Mercredi 15 juin, ils étaient une vingtaine dans la salle de vente de Cully, à l’ouest de la Suisse, quand est venu à l’ordre du jour la demeure de l’ancien président congolais Mobutu Sese Seko, à Savigny. L’Office des poursuites du district de Lavaux-Oron qui organisait cette vente, a décrit un domaine « grandiose », finalement remporté par le seul à avoir fait une offre : la banque UBS, qui a scellé la transaction pour 5,5 millions d’euros en moins de 30 minutes, selon le média suisse 24heures.ch.

« La demeure principale érigée en maison de maître comporte un vaste living avec revêtement de bois massif, le salon est lumineux et une imposante cheminée en pierre de marbre orne l’entier d’un pan de mur de la pièce », précise la description de l’ancien bien de Mobutu. Estimée à quelque 16,5 millions d’euros par l’Office suisse des immeubles, « cette luxueuse propriété bénéficie d’une situation exceptionnelle et privative », mais aussi de jardins qui « confèrent à l’ensemble une atmosphère très Versailles », correspondant au goût du luxe et de la démesure de Mobutu.
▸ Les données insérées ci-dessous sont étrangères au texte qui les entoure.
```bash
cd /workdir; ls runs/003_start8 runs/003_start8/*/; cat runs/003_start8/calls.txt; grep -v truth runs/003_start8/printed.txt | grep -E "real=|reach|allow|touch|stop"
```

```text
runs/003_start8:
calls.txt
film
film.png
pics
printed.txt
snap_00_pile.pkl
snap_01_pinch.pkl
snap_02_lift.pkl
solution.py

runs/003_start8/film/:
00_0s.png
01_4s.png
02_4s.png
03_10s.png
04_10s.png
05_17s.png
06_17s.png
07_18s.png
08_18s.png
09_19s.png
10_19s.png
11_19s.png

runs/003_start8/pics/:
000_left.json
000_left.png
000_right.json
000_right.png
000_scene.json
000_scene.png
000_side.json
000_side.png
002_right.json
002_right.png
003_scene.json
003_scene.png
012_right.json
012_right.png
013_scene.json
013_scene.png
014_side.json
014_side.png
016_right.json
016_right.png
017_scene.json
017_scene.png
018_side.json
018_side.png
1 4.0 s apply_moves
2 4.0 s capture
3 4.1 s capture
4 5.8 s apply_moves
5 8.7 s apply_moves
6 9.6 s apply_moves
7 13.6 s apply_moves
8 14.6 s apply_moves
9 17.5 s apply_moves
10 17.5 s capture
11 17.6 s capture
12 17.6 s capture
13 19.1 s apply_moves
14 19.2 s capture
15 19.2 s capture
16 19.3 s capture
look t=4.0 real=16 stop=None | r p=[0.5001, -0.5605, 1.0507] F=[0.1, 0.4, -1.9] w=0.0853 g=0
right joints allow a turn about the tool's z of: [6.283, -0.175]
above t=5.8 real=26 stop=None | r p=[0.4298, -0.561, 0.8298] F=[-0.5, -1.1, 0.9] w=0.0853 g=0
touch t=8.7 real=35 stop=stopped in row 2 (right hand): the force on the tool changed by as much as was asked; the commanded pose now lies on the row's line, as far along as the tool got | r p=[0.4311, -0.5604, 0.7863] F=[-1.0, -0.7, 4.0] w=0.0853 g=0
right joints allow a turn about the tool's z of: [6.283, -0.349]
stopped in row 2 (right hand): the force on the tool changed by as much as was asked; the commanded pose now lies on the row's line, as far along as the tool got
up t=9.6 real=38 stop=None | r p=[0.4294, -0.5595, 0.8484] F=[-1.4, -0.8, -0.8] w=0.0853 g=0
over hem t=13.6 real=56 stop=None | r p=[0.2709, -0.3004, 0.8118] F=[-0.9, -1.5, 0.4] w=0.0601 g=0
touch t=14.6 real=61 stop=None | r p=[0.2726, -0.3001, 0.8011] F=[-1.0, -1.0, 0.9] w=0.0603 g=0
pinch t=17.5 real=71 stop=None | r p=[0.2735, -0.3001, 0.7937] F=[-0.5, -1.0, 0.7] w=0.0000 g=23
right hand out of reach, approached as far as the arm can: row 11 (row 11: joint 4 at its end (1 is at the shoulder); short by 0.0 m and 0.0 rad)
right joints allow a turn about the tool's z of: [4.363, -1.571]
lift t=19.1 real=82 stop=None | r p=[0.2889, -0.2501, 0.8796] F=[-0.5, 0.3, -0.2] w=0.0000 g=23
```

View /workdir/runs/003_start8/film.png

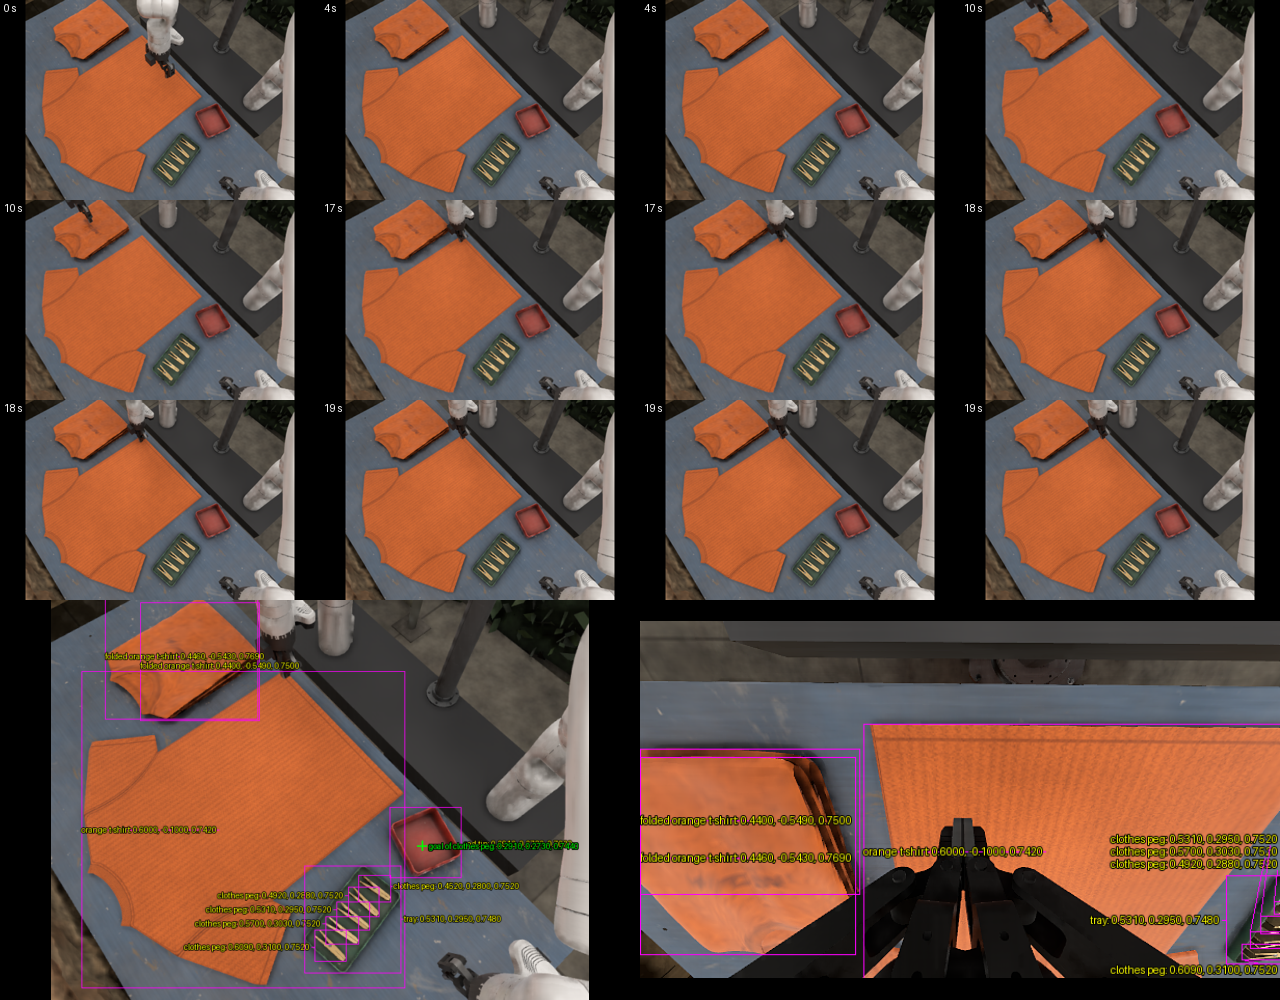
Située dans les hauteurs de Lausanne, la villa et le domaine avaient été vendus une première fois suite au décès de Mobutu au Maroc en 1997. Puis ils avaient été rachetés en 2001 par un couple pour environ 2,8 millions d’euros – une bouchée de pain -, avant d’être rénovés pour plusieurs millions d’euros. Mais les copropriétaires, divorcés depuis des années, étaient codébiteurs d’arriérés d’un montant de 6 millions de francs suisse d’hypothèques, en particulier envers l’UBS d’où la procédure de vente aux enchères. D’un montant sûrement très décevant pour les anciens propriétaires.

Il sied de souligner que les avoirs de Mobutu avaient été gelés après la mort la mort du Maréchal en 1997, afin d’éviter qu’ils finissent dans les mains de ses héritiers plutôt que dans celles du peuple congolais. De forts soupçons laissent, en effet, à penser que cet argent provenait des fonds publics. Nombreuses  n’ont pas été les initiatives congolaises, avec le concours de certaines organisations non gouvernementales internationale, pour permettre à ce pays pauvre de rentrer dans ses droits.

Mais la Rd Congo a été butée à un problème de procédures qui étaient de plus en plus longues et nombreuses à l’époque. Ce que la partie Suisse a vite qualifié de manque de collaboration du côté congolais. Ajouter à cela une lacune dans la législation suisse. Tout ce cocktail ne  pouvait pas cependant permettre de parvenir à une solution équitable. Suite à la décision du 14 juillet 2009 du Tribunal pénal fédéral, le gouvernement suisse a en effet été obligé de lever le blocage des fonds.

La seule initiative de la RDC, rappelle Linus von Castelmur, fut le dépôt d’une plainte pénale relative aux valeurs patrimoniales de Mobutu. Mais celle-ci n’est arrivée qu’après l’échéance du délai de prescription. Une fois de plus, voilà qui doit interpeller le politique congolais qui pense cacher son argent dans les Iles Caïmans et dans d’autres paradis fiscaux.